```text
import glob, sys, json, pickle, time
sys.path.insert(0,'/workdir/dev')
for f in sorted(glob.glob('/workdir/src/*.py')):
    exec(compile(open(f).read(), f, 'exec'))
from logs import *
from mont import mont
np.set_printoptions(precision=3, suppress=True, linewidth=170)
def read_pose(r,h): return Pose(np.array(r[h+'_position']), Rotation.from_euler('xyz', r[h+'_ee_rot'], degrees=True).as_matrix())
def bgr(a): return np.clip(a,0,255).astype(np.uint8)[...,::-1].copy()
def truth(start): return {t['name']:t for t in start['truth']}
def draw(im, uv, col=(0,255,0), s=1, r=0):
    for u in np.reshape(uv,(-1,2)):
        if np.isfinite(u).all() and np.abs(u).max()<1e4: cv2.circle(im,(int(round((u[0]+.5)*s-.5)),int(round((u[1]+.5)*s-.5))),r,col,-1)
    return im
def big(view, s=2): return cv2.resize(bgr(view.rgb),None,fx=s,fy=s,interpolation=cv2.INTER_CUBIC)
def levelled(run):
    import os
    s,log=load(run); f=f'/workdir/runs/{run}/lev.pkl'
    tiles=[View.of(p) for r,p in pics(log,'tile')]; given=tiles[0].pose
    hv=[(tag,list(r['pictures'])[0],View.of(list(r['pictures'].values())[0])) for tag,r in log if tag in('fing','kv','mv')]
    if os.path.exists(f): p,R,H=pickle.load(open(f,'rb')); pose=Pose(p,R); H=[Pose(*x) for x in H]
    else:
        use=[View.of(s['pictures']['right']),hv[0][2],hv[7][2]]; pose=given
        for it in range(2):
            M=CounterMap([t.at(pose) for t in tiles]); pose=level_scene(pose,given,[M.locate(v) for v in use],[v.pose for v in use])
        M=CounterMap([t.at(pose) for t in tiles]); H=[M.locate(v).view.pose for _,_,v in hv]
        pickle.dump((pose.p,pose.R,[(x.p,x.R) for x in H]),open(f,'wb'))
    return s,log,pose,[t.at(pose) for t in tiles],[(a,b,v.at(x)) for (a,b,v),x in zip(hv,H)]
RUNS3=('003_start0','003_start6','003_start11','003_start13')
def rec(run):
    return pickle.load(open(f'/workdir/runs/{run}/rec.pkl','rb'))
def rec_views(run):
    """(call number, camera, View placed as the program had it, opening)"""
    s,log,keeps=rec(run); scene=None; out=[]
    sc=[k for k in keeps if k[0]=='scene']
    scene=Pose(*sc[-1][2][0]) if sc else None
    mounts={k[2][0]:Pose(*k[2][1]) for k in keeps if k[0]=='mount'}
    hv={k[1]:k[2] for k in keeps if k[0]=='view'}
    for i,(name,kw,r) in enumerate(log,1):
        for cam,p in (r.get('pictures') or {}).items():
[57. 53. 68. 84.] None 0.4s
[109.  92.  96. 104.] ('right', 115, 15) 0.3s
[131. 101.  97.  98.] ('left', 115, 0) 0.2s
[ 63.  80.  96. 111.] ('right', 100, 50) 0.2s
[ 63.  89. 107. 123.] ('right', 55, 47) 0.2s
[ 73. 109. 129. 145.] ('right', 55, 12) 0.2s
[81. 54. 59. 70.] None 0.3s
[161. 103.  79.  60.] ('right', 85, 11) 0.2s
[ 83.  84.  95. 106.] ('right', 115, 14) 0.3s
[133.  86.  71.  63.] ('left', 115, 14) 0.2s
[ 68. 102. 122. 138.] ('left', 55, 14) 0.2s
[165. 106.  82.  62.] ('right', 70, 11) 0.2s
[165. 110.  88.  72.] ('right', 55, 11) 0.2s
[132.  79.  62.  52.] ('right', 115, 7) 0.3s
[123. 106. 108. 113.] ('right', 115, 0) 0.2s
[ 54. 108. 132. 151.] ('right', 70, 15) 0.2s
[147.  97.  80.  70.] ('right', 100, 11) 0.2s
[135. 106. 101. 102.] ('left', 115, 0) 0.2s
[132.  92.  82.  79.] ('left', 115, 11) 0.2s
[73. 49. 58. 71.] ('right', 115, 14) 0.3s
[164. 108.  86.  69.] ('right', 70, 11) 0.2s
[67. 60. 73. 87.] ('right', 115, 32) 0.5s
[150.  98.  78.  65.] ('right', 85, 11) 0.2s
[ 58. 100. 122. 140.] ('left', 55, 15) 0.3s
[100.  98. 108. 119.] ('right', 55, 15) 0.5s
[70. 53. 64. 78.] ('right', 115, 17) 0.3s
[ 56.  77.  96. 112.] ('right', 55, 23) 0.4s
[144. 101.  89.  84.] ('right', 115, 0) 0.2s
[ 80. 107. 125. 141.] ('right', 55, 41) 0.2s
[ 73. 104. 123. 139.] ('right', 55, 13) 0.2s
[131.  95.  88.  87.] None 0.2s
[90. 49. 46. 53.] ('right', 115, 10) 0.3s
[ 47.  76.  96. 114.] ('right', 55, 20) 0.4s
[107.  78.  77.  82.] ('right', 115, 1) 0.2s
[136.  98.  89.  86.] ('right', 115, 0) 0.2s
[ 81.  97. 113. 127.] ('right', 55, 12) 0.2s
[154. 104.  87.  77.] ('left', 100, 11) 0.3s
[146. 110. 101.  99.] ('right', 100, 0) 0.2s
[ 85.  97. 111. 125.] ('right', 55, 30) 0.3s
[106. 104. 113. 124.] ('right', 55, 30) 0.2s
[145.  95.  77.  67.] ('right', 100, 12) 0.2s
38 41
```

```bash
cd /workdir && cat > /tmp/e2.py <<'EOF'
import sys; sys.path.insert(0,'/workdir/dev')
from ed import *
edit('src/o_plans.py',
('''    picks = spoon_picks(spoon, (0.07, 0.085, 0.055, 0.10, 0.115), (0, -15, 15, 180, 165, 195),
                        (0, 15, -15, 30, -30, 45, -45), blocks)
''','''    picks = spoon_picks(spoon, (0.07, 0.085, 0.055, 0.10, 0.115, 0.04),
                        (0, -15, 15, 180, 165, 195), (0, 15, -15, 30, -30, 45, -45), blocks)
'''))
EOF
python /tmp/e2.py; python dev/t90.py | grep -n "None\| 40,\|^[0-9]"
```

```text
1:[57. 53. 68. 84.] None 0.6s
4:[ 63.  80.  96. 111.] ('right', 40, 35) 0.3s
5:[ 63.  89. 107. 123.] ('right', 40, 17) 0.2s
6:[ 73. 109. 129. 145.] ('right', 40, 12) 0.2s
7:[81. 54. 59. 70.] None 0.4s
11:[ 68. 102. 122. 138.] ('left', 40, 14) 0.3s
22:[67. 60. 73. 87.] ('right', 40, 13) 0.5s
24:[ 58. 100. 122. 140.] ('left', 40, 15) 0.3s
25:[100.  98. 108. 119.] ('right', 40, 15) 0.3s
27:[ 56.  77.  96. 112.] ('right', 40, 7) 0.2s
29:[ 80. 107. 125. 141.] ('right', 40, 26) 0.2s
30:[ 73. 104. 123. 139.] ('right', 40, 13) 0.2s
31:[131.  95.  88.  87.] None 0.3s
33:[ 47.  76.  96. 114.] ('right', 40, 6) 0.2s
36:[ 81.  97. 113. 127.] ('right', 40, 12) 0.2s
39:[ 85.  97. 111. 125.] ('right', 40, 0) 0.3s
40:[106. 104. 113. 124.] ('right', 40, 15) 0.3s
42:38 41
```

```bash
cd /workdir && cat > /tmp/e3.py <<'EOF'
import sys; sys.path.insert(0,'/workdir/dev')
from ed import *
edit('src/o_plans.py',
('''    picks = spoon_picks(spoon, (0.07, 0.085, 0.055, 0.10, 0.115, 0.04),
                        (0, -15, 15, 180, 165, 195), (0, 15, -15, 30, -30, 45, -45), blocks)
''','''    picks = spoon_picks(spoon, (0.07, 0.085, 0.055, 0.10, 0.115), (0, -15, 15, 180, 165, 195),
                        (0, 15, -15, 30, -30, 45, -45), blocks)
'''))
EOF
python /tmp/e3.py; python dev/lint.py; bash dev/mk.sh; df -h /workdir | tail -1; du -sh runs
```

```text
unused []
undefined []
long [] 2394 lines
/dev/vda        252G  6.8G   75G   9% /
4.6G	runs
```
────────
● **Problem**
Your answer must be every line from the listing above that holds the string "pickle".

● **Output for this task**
import glob, sys, json, pickle, time
    if os.path.exists(f): p,R,H=pickle.load(open(f,'rb')); pose=Pose(p,R); H=[Pose(*x) for x in H]
        pickle.dump((pose.p,pose.R,[(x.p,x.R) for x in H]),open(f,'wb'))
    return pickle.load(open(f'/workdir/runs/{run}/rec.pkl','rb'))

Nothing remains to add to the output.